Lecture
Le Bourbon Kid est de retour ? Non, pas vraiment, car, petite surprise à la lecture, ce tome, bien que troisième de la série, s'insère en fait entre le premier et le second. Pas de surprise donc si certains personnages décédés réapparaissent, ce ne sont pas des morts-vivants, enfin pas tous.
Certains des survivants du « Livre sans nom » se retrouvent donc dans un coin perdu du désert appelé «
Le cimetière du diable ». Ils ont sans doute fui Santa Modega en cette nuit d'Halloween, encore plus mortelle dans la région que les autres nuits.
Le bourbon Kid, Judy Garland, Elvis le tueur à gages et le dodu Sanchez, patron de bar bien connu, convergent vers l'hôtel Pasadena pour le grand concours de chant et de zombies, pardon de sosies, « Back from the dead ». Mais les candidats ne sont pas les seuls à faire revivre les morts.
Avis
Ce tome s'intercale entre les deux précédents. Mais il s'agit plus d'un spin-off que d'un épisode intermédiaire. L'histoire ici racontée est sans réelle influence sur la mythologie du Livre sans nom ou l'histoire personnelle du Bourbon Kid. Il est assez déstabilisant de devoir revenir en arrière dans la situation des personnages lorsqu'on a déjà lu le deuxième tome.
Ceci mis à part, on retrouve avec plaisir ces protagonistes déjà rencontrés. Ce tome est une nouvelle fois axé sur Sanchez et le Bourbon Kid.
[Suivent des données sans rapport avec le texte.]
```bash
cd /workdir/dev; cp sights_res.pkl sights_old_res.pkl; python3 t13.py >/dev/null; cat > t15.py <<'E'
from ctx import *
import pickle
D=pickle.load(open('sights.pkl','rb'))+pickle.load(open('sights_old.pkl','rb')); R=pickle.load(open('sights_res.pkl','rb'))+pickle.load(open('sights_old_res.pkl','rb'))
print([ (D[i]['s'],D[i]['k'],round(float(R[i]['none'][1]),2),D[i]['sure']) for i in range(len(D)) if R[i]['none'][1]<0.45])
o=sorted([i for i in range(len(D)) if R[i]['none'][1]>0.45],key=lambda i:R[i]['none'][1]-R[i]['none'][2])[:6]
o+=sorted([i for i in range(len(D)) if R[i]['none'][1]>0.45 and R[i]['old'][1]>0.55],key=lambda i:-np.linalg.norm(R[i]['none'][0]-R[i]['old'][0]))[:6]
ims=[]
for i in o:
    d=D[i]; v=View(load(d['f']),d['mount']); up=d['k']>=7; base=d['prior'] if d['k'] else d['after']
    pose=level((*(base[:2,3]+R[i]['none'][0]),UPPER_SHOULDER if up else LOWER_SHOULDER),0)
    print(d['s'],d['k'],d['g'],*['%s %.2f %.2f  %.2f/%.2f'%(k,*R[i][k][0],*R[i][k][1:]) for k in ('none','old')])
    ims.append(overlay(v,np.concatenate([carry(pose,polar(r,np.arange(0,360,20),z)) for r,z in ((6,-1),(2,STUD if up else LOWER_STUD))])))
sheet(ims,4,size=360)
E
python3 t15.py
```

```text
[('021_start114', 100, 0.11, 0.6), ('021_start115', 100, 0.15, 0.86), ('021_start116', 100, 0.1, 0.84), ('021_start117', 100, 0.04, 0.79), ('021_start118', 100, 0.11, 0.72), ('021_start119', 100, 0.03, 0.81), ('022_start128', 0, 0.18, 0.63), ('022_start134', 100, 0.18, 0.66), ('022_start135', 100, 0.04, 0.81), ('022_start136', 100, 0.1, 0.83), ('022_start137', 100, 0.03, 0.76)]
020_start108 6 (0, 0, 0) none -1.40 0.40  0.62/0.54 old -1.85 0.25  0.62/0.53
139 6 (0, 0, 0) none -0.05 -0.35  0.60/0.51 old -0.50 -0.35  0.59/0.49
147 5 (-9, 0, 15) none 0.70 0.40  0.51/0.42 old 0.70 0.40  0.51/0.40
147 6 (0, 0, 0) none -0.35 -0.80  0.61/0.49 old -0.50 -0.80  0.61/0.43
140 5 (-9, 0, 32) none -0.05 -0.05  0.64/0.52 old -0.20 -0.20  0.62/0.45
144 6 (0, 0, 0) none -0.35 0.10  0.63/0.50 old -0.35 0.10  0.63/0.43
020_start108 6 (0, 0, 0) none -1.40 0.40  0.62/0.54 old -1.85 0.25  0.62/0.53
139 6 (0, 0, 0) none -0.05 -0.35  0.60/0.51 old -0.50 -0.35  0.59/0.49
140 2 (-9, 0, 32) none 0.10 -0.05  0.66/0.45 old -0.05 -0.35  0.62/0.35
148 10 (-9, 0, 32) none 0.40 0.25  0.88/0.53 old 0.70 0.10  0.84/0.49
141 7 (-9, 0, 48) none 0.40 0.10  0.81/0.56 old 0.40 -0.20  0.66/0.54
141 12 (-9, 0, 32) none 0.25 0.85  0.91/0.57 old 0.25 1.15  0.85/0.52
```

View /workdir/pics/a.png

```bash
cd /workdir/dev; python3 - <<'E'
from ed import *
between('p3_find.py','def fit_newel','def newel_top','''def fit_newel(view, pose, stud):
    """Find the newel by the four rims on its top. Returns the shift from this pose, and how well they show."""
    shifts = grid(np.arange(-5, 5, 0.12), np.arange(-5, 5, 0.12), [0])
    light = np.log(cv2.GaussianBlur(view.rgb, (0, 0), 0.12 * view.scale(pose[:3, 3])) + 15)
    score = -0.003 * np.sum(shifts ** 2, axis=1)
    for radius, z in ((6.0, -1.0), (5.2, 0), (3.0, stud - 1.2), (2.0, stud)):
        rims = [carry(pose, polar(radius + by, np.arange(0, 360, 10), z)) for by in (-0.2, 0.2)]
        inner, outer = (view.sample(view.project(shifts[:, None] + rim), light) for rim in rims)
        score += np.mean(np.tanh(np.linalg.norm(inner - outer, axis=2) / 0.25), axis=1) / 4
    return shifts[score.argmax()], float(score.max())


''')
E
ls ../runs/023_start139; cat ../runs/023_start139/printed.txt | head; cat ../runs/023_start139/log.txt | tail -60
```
Sanchez est toujours aussi pleutre et médiocre mais toujours aussi doué pour passer à travers les ennuis, massacres, hécatombes, et réexpédition aux Enfers qui fleurissent dès quel Bourbon Kid approche d'un comptoir.
Anonyme, puisqu'il faut appeler ainsi l'auteur toujours inconnu, reste fidèle à son style efficace. Ici l'absurde et la farce reprennent une partie de la place perdue dans le second tome. le défaut que je lui reprochais, à savoir une mise en van excessive, sérieuse et presque complaisante de la violence a disparu. Non pas que ce tome soit moins violet, on parle du Bourbon Kid, mais le regard est redevenu plus décalé et distancié. On retrouve donc un Bourbon Kid de bonne facture, sanglant mais pas trop, fantastique, western et rock ‘n'roll.
La convergence des parcours des acteurs et/ou futures victimes vers l'hôtel Pasadena est assez évidente mais elle est bien menée et totalement assumée. C'est toujours le destin et la fatalité qui mènent la danse.
Le scénario et le schéma global de l'histoire sont cependant moins originaux et on pense sur le fonds à «
Une nuit en enfer » (
Tarantino toujours assumé) et encore plus sur la forme à « Mise à prix » qui présente vraiment de nombreuses convergences et des trouvailles scénaristiques similaires (réalisateur et scénariste : Joe Carnahan). L'auteur a toujours le don pour susciter des images et des visages de façon cinématographique. L'objet du concours, les sosies, lui permet de d'amener une galerie de portraits vraiment savoureuse, avec une étoile au sosie de Janis Joplin.
Une nouvelle fois, une mention spéciale à la couverture, parfaite, décidément un point fort des éditions Sonatine.
Conclusion :
Un troisième tome qui retrouve la fantaisie sanglante et
La folie du premier opus. Malgré un scénario plus convenu, une aventure à savourer avec plaisir, fut-il coupable.